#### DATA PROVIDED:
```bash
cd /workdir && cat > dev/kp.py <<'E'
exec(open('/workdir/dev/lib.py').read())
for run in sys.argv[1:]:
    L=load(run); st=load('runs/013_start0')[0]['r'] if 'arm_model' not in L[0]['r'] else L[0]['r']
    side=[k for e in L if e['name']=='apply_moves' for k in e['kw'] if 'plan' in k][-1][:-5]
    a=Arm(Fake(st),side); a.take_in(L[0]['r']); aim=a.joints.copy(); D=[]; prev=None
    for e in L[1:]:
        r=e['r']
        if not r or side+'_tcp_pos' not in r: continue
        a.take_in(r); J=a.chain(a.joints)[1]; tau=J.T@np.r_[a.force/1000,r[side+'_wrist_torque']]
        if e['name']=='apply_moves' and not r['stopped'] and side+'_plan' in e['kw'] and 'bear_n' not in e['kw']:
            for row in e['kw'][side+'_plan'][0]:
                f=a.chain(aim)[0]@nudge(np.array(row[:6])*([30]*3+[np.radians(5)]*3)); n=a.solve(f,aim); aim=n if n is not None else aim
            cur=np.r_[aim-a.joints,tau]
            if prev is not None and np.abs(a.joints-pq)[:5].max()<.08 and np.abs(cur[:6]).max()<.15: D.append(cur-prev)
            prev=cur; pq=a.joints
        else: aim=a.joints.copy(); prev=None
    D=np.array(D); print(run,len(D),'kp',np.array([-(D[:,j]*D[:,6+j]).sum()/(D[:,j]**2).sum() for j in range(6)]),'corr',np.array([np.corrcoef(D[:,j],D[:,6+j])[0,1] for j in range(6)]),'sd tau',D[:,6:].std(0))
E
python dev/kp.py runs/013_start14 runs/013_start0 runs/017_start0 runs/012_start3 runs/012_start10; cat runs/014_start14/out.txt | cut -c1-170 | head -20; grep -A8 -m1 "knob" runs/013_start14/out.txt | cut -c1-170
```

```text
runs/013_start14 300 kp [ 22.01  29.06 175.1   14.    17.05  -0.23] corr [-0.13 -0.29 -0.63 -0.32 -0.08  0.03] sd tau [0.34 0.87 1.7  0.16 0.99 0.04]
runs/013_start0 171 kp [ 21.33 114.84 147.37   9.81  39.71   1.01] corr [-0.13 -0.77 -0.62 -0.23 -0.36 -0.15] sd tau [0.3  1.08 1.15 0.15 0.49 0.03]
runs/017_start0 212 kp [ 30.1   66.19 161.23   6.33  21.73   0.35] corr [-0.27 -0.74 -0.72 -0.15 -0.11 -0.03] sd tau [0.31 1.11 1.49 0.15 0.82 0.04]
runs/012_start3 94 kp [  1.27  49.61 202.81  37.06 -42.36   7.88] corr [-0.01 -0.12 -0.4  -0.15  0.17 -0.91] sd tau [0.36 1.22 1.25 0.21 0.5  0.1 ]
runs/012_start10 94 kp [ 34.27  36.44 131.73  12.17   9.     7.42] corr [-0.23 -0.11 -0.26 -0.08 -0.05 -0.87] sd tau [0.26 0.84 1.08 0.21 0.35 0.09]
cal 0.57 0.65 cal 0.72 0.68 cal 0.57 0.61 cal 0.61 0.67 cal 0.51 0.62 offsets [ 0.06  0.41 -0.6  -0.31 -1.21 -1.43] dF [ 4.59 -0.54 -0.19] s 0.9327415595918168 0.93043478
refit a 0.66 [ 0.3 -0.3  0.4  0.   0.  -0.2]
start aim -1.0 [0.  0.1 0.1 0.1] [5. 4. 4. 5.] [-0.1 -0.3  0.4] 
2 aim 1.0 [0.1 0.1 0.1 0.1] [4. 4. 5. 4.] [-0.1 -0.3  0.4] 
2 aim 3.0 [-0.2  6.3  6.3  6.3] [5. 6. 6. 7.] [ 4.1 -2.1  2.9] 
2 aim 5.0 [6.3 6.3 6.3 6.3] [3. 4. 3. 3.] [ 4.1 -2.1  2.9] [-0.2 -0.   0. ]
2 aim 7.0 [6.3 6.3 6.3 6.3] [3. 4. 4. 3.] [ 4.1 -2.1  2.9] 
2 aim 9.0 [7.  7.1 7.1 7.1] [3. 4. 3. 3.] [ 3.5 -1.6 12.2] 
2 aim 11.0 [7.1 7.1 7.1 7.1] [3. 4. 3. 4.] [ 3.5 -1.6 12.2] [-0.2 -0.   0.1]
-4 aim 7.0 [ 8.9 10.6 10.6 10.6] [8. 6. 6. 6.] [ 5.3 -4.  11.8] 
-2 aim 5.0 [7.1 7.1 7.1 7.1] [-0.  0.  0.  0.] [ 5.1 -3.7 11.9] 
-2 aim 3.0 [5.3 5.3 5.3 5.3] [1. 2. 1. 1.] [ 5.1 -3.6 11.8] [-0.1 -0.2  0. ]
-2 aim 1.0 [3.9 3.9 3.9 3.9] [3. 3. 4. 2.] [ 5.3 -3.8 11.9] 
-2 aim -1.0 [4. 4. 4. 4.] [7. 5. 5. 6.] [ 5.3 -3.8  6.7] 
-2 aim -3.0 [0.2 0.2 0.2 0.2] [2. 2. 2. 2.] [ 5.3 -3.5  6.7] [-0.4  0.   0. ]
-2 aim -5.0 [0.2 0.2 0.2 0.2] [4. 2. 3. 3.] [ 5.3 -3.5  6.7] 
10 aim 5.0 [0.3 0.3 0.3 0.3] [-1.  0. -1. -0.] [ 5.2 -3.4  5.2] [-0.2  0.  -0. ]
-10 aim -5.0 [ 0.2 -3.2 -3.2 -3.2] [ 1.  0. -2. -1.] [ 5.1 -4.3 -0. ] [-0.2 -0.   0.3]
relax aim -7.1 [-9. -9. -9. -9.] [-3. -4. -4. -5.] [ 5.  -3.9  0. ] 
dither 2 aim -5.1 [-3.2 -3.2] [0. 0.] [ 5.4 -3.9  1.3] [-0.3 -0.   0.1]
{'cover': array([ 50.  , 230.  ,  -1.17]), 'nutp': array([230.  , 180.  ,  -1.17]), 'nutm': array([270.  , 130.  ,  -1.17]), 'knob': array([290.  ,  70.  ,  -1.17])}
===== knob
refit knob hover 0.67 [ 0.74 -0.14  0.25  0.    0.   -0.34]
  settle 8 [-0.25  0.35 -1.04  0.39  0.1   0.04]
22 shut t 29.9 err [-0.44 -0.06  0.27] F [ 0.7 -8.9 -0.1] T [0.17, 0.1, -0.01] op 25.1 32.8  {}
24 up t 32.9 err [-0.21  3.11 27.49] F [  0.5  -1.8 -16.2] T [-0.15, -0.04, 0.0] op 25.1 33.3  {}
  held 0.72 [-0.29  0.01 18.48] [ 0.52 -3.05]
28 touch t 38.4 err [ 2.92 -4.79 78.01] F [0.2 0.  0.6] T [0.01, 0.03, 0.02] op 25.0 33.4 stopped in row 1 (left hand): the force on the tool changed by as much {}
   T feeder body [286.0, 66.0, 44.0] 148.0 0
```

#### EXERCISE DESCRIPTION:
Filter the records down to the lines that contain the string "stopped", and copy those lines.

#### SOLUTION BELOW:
        if e['name']=='apply_moves' and not r['stopped'] and side+'_plan' in e['kw'] and 'bear_n' not in e['kw']:
28 touch t 38.4 err [ 2.92 -4.79 78.01] F [0.2 0.  0.6] T [0.01, 0.03, 0.02] op 25.0 33.4 stopped in row 1 (left hand): the force on the tool changed by as much {}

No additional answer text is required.